This analysis explores the U.S. National Oceanic and Atmospheric Administration’s (NOAA) storm database, which tracks major weather events across the United States from 1950 to 2011. The goal is to identify which event types are most harmful to population health and which have the greatest economic consequences. Total fatalities and injuries are aggregated by event type to assess health impact, while property and crop damage are combined to assess economic impact.

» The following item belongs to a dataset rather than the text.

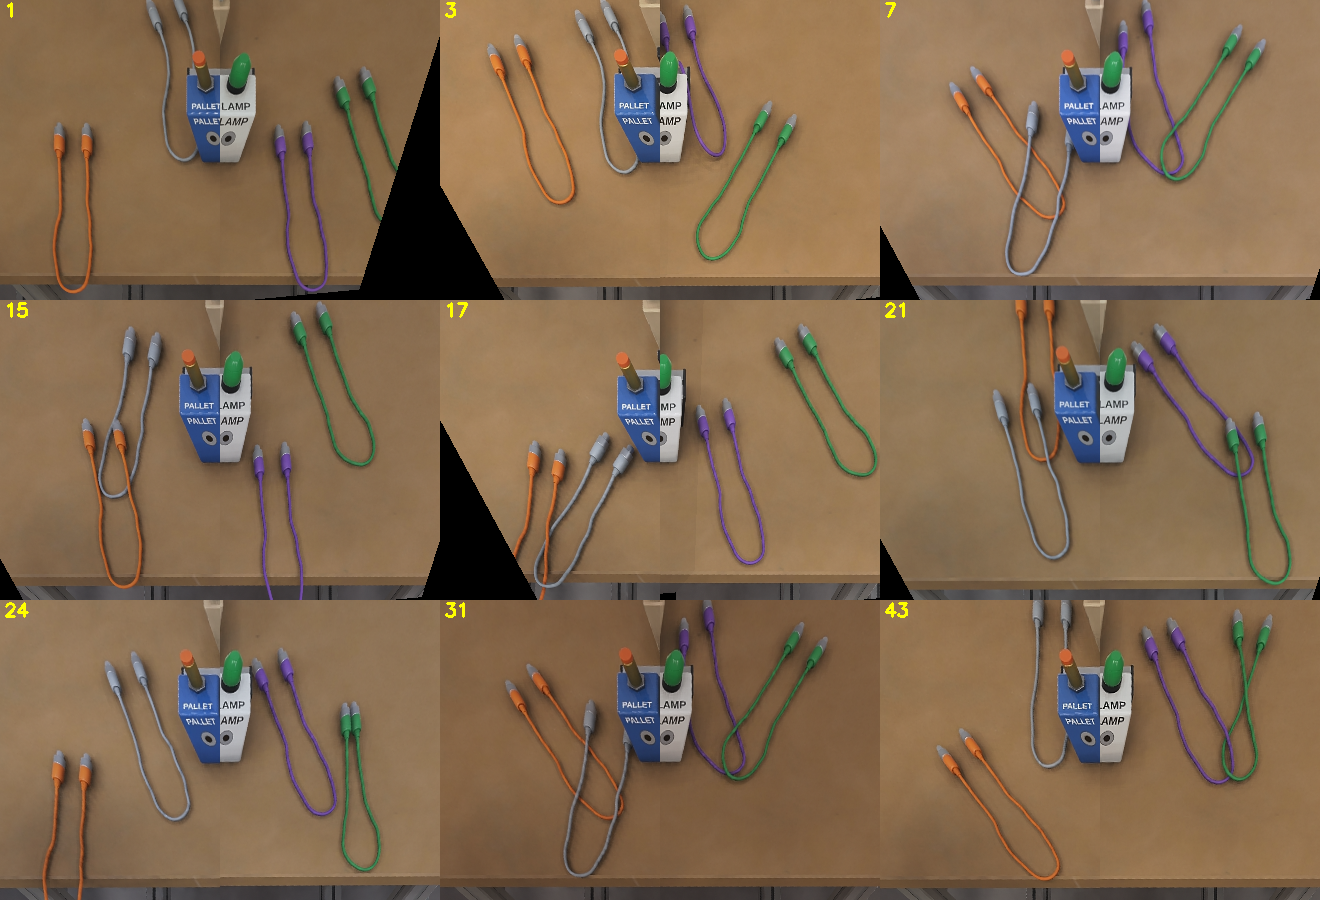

The analysis shows that tornadoes cause the greatest harm to population health, while floods and hurricanes cause the most economic damage.
storm <- read.csv("repdata_data_StormData.csv.bz2")
dim(storm)
## [1] 902297 37
# Aggregate fatalities and injuries by event type
fatalities <- aggregate(FATALITIES ~ EVTYPE, data = storm, FUN = sum)
injuries <- aggregate(INJURIES ~ EVTYPE, data = storm, FUN = sum)
# Merge and calculate total harm
health <- merge(fatalities, injuries, by = "EVTYPE")
health$total <- health$FATALITIES + health$INJURIES
# Sort by total harm, take top 10
top_health <- health[order(-health$total), ][1:10, ]
top_health
## EVTYPE FATALITIES INJURIES total
## 834 TORNADO 5633 91346 96979
## 130 EXCESSIVE HEAT 1903 6525 8428
## 856 TSTM WIND 504 6957 7461
## 170 FLOOD 470 6789 7259
## 464 LIGHTNING 816 5230 6046
## 275 HEAT 937 2100 3037
## 153 FLASH FLOOD 978 1777 2755
## 427 ICE STORM 89 1975 2064
## 760 THUNDERSTORM WIND 133 1488 1621
## 972 WINTER STORM 206 1321 1527
# Function to convert damage exponents to numeric multipliers
convert_damage <- function(value, exp) {
ifelse(exp == "K", value * 1000,
ifelse(exp == "M", value * 1e6,
ifelse(exp == "B", value * 1e9, value)))
}
# Apply conversion to property and crop damage
storm$prop_damage <- convert_damage(storm$PROPDMG, storm$PROPDMGEXP)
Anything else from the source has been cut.